So, here are those principles:
1. Don’t reinvent the wheel.
Why reinvent a wheel that’s already been created? The common tendency we all have when learning something new is trying to master it alone and underestimating the amount of time and effort that can be saved by getting help from someone who’s already learned it.
Think back to a time when you first learned how to speak a new language or obtain a new skill. You probably had a steep learning curve initially, but after a few years or even months of experimenting and making mistakes, you could design a shortcut to help a friend avoid those same mistakes you made early on.
In order to achieve mastery faster, our first step should be to consult the top players in the field, and model the path they have already carved out for us. As Robbins puts it: “Many great leaders have proven that the fastest way to master any skill, strategy or goal in life is to model those who have already forged the path ahead. If you can find someone who is already getting the results that you want and take the same actions they are taking, you can get the same results.
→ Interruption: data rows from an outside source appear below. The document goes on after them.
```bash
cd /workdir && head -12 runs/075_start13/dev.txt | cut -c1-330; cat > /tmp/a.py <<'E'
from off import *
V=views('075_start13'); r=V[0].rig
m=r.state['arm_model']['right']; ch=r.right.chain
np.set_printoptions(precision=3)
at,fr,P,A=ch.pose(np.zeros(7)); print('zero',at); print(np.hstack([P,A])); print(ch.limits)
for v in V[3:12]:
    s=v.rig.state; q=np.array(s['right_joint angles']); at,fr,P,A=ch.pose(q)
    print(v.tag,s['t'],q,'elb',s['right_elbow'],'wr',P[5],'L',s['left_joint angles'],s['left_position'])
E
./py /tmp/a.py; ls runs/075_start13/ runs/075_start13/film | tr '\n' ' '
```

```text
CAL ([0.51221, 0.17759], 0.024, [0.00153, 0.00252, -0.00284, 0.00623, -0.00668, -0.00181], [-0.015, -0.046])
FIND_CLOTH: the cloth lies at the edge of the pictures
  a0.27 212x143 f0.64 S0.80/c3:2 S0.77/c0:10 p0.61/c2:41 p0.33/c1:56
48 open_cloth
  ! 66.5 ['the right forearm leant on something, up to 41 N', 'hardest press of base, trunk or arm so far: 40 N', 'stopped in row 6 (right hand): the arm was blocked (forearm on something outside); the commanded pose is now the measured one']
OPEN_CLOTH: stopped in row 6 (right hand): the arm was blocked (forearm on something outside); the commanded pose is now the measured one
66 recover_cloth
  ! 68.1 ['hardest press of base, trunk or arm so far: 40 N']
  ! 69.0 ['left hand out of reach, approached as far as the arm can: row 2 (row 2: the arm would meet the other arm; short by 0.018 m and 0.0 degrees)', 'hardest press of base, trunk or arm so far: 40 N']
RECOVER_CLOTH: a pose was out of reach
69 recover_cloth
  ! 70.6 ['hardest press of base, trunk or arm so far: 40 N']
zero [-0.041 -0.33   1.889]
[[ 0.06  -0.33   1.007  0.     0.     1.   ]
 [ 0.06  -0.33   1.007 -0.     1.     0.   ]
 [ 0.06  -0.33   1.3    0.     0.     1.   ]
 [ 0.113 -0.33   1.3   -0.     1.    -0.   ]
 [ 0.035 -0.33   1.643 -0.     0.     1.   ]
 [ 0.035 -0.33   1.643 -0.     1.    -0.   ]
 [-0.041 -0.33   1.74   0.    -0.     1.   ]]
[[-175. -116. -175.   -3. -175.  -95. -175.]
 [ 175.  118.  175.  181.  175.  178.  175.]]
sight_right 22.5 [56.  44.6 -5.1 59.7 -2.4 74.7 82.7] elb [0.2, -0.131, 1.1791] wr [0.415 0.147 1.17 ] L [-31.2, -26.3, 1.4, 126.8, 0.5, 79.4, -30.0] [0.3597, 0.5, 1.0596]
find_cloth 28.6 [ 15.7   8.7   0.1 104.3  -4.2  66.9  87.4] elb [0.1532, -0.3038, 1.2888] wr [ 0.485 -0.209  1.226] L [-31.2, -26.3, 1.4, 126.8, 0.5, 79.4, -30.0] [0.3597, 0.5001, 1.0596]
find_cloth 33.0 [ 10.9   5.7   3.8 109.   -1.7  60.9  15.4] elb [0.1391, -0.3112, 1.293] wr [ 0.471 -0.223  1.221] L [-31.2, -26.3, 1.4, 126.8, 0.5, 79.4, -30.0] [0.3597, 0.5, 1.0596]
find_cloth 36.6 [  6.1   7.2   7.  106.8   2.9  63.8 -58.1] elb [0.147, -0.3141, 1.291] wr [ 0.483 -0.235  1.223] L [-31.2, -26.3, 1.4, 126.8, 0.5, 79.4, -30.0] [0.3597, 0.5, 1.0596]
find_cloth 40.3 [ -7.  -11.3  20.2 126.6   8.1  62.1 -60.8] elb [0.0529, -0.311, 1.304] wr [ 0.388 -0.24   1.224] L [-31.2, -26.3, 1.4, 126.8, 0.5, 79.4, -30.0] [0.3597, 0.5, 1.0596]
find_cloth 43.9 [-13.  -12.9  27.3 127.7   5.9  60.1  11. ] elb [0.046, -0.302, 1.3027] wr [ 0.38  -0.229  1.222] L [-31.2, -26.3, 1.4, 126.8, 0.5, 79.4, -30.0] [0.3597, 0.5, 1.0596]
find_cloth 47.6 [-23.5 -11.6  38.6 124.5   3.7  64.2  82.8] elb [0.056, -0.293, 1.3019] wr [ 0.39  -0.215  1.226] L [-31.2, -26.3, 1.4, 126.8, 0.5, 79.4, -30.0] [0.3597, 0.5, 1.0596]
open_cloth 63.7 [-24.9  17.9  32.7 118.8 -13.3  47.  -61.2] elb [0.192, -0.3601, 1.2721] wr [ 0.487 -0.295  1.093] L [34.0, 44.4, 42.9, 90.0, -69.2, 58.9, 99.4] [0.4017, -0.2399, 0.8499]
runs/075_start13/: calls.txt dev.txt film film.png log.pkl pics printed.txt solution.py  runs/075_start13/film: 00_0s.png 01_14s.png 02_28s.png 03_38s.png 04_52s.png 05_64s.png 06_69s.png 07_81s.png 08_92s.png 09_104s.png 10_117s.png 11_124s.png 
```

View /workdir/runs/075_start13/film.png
“It doesn’t matter what your age, gender or background is,” Robbins continues. “Modeling gives you the capacity to fast track your dreams and achieve more in a much shorter period of time. In this day and age, it’s possible to retrieve almost any solution that’s out there in the form of books, blogs, training videos, consultants, someone in our network — the list goes on.”
To quote yet another wise individual, this time Pablo Picasso: “Good artists copy. Great artists steal.”
2. Deconstruct the skill.
The next step to hacking the learning curve is to deconstruct the skill you see into its basic, fundamental components. Break down the parts and find the most important things to practice first. (See Pareto’s Principle, which describes a goal of generating 80 percent of results by putting in 20 percent of the effort.)
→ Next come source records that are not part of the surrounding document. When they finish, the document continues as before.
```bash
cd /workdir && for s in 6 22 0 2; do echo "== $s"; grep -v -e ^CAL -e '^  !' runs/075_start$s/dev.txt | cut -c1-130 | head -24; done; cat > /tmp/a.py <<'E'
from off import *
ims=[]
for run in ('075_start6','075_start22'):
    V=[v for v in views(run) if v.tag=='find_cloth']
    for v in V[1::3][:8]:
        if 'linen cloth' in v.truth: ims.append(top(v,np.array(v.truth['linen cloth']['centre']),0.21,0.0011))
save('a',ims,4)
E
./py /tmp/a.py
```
It turns out that this concept can apply to almost anything in life, including:
- Business (80 percent of sales comes from 20 percent of customers)
- Employee efficiency (80 percent of results comes from 20 percent of employees)
- Happiness (80 percent of happiness comes from 20 percent of relationships)
- Travel experiences (80 percent of our travels may be summed up from 20 percent of our highlight experiences)
Embracing this way of thinking only goes to show that very few things actually make a difference in any aspect of our lives, including learning. Our goal then, should be to separate the 20 percent of our learning materials that will give us 80 percent of the result.
As it turns out, fast-learning experts have already embraced this ideology, and have provided some concrete examples on how to do this effectively. In his TED talk, Josh Kaufman said he believed that you don’t need 10,000 hours in order to master a skill. Instead, the key is to embrace the first 20 hours, and learn the most important subset skills within that time frame to get the maximum amount of impact. Numerous studies in the fields of motor and cognitive skill acquisition have established that the first few hours of practicing a new skill always generate the most dramatic improvements in performance. (See Parkinson’s Law.)
3. Stop multitasking.
Multitasking is a guilty pleasure we’ve all developed in the age of constant notifications and mobile applications. From checking our emails every ten minutes, to scrolling through our Instagram feed, to welcoming co-workers coming by our desk for a “five-minute break”: Multitasking can be one of the biggest hurdles preventing us from learning faster.
Think about your own computer. When you have 20-plus different tabs open on your browser, your computer begins to slow down and it takes longer to process every action afterwards. Studies have shown that when an individual gets distracted, it takes an average of 25 minutes to return to the task at hand. What’s more important to note is that a study by the University of California Irvine found that a worker applies himself or herself only 11 minutes before becoming distracted.
The same thing applies to our long-term focus. Many of us aren’t able to dedicate the six-to-12-plus months it takes to learn a skill because of the countless new projects, ideas, or hobbies that come our way. And when we decide to shift our focus to a new distraction, it’s much more difficult to find the same passion and drive to focus on the previous skill.
Once you have deconstructed the subset skills that will give you the maximum amount of results, focus solely on improving those skills and avoid learning anything else until you’ve mastered them.
4. Repeat, repeat, repeat.
This is the part where most of us struggle, and what many of us don’t want to hear is the rule that mastering anything faster requires practice. Learning requires frequency of and persistence in performing the same skill over and over again, until you can do it subconsciously, without having to think about it.
The best performers in the world understand this “secret” to learning faster and become the best, yet rarely talk about its importance because of how unsexy it sounds.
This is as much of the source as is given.